On pourrait dire la même chose de la guerre civile de Syrie. Des chiites de tout le monde arabe accourent en Syrie pour aider la dictature de Bachar al-Assad à survivre, tandis que des sunnites de nombreux pays s’y précipitent pour soutenir les rebelles.
Les implications de cette situation dépassent largement le sanglant conflit syrien. Il s’agit d’une révolution historique dans toute la région et peut-être dans le monde entier.
APRÈS LA PREMIÈRE GUERRE MONDIALE, les empires coloniaux victorieux se sont partagés les territoires de l’Empire Ottoman vaincu. Comme il n’était plus question de colonialisme et que s’ouvrait l’ère de l’auto-détermination, leurs nouvelles colonies se présentèrent en nations indépendantes (comme l’Irak) ou en nations en devenir (comme la Syrie).

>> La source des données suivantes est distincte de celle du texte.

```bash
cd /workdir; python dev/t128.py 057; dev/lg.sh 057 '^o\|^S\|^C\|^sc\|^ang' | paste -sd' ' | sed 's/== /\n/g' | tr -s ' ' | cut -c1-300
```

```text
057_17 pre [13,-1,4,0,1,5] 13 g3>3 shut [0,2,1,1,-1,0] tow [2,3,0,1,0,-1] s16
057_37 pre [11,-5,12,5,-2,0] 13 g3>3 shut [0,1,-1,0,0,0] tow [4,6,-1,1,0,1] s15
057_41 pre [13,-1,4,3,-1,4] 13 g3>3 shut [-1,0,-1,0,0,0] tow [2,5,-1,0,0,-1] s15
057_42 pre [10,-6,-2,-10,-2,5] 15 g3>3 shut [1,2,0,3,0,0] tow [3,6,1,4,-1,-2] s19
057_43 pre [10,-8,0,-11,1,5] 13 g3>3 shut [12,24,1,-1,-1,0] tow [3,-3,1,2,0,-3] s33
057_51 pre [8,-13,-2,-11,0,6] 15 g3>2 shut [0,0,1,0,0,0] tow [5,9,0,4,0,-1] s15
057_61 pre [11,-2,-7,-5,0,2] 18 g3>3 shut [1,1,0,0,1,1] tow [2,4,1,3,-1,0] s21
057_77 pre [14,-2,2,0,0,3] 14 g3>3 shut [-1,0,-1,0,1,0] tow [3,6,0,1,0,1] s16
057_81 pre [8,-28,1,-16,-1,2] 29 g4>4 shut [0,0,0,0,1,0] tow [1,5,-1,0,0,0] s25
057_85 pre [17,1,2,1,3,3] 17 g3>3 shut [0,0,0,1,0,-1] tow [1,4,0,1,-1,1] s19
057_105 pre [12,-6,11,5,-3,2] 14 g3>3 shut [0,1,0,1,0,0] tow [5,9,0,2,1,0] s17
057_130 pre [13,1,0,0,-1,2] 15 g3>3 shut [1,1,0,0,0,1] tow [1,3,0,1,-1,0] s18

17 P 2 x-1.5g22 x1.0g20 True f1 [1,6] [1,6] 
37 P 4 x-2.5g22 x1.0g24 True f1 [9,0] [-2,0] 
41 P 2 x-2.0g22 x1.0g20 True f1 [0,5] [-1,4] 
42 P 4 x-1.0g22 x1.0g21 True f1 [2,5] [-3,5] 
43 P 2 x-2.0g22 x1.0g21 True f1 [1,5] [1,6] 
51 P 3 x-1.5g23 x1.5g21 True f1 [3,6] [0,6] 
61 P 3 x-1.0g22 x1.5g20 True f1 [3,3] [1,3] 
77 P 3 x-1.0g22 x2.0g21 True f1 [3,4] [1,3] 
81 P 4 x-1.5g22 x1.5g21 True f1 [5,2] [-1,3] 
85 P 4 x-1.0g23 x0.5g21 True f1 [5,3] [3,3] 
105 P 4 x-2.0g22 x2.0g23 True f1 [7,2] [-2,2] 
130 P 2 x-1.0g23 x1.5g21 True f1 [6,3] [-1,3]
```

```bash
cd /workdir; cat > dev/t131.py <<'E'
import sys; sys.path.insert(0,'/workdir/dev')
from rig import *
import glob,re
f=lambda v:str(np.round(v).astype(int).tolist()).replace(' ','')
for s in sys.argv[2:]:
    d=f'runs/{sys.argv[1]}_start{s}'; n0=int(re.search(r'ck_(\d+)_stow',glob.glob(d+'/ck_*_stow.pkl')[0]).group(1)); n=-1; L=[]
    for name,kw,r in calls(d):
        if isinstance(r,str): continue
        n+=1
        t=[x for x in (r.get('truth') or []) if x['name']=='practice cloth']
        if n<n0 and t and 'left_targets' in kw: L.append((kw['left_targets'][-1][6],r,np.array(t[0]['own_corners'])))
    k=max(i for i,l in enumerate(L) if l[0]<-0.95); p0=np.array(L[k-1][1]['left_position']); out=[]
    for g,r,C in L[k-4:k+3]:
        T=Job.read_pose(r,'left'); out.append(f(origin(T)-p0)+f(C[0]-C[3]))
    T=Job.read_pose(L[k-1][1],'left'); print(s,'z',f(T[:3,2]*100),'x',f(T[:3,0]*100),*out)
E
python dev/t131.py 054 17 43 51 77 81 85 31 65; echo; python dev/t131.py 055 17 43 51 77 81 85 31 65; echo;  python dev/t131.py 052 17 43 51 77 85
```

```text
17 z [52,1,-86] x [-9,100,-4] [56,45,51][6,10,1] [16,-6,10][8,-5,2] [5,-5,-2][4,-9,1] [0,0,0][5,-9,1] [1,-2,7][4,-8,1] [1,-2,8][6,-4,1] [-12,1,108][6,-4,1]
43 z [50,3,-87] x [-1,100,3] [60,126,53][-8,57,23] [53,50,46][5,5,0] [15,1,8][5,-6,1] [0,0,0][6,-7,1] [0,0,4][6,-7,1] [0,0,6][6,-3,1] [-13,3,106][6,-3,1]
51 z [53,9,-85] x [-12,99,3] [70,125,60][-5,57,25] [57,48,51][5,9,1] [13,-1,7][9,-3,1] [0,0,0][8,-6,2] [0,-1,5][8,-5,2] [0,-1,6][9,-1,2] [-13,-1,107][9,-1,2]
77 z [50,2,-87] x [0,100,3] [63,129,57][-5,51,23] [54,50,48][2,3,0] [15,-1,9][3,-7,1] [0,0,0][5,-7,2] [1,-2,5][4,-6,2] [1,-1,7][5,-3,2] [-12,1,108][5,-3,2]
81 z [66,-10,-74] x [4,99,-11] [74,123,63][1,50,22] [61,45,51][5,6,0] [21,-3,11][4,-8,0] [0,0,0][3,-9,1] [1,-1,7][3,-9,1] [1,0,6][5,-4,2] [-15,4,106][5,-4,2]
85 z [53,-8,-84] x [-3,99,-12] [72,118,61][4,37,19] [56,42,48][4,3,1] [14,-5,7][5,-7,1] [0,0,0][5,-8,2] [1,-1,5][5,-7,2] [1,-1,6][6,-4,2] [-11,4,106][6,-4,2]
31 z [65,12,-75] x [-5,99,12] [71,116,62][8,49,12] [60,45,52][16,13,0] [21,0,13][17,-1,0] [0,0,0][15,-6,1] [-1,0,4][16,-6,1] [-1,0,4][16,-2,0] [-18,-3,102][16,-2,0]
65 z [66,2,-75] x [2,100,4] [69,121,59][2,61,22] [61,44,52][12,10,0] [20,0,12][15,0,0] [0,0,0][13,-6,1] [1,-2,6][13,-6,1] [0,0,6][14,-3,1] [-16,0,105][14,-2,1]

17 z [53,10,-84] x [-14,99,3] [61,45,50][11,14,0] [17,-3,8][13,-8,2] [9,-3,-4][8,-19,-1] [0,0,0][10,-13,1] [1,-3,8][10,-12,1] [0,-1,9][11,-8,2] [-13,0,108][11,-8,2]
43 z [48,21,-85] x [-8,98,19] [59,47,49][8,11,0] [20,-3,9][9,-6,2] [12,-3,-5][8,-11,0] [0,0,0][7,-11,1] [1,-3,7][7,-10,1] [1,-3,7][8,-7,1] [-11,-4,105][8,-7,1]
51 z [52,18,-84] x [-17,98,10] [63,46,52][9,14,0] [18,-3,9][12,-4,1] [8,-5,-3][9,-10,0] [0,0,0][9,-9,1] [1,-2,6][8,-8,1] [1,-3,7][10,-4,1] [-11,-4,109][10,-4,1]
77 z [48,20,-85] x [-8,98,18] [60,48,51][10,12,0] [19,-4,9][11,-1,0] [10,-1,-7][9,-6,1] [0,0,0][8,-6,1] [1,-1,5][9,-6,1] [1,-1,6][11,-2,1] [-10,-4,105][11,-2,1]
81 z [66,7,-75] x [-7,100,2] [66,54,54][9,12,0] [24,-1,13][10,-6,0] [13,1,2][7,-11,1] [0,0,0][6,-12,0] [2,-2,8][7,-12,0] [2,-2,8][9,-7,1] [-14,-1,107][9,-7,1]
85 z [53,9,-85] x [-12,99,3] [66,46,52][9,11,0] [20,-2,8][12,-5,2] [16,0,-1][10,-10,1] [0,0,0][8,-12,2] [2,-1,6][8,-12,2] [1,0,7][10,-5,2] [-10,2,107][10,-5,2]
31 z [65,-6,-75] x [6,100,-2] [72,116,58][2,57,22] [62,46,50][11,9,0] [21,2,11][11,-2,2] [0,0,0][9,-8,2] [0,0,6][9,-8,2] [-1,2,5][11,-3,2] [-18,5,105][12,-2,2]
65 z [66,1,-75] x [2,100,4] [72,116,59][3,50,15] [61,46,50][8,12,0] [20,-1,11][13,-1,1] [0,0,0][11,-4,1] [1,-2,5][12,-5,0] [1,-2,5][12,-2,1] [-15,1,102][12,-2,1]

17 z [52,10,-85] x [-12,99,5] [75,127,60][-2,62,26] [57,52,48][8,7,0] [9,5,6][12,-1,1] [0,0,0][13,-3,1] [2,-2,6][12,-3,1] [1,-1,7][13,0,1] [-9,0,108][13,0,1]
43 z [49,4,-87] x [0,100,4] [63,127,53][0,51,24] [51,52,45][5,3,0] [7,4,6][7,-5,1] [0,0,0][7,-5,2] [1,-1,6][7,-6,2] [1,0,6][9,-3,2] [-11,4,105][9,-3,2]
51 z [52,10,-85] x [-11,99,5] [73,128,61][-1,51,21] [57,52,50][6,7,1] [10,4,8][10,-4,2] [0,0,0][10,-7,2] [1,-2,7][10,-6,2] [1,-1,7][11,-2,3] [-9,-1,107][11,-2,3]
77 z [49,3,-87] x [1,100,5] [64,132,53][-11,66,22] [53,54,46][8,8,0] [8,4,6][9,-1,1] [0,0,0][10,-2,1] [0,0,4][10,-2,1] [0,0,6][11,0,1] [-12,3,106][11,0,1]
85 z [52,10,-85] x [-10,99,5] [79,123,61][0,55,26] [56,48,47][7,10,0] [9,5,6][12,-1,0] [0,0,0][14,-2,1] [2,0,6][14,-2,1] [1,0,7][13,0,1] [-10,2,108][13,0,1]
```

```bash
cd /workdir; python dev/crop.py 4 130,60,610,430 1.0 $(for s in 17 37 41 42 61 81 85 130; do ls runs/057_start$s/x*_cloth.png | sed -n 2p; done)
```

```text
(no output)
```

Le nationalisme à l’européenne s’empara des nouvelles nations arabes. L’idée ancienne de l’Umma pan-islamique fut rejetée. L’idée de super-État pan-arabe propagée par le parti Baas et l’Égyptien Gamal Abd-al-Nasser fut essayée et échoua. Le nationalisme syrien, le nationalisme irakien, le nationalisme égyptien et, bien entendu, le nationalisme palestinien l’emportèrent.
Ce fut une victoire discutable. Un nationaliste syrien typique de Damas appartenait aussi à la région arabe, au monde musulman et à la communauté sunnite – et l’ordre de ces divers loyalismes ne fut jamais tiré au clair.
Il en allait différemment en Europe où le loyalisme national n’était pas disputé. Un Allemand moderne pouvait être aussi bavarois et catholique, mais il était d’abord et avant tout allemand.
Au cours des dernières décennies, la victoire du nationalisme local semblait assurée dans le monde arabe. Après la dislocation de l’éphémère République Arabe Unie et alors que les Syriens présentaient fièrement leurs nouveaux passeports syriens, les États-nations arabes semblaient promis à un bel avenir.
Ce n’est plus le cas.
POUR COMPRENDRE l’immense portée du soulèvement actuel il nous faut remonter le cours de l’histoire.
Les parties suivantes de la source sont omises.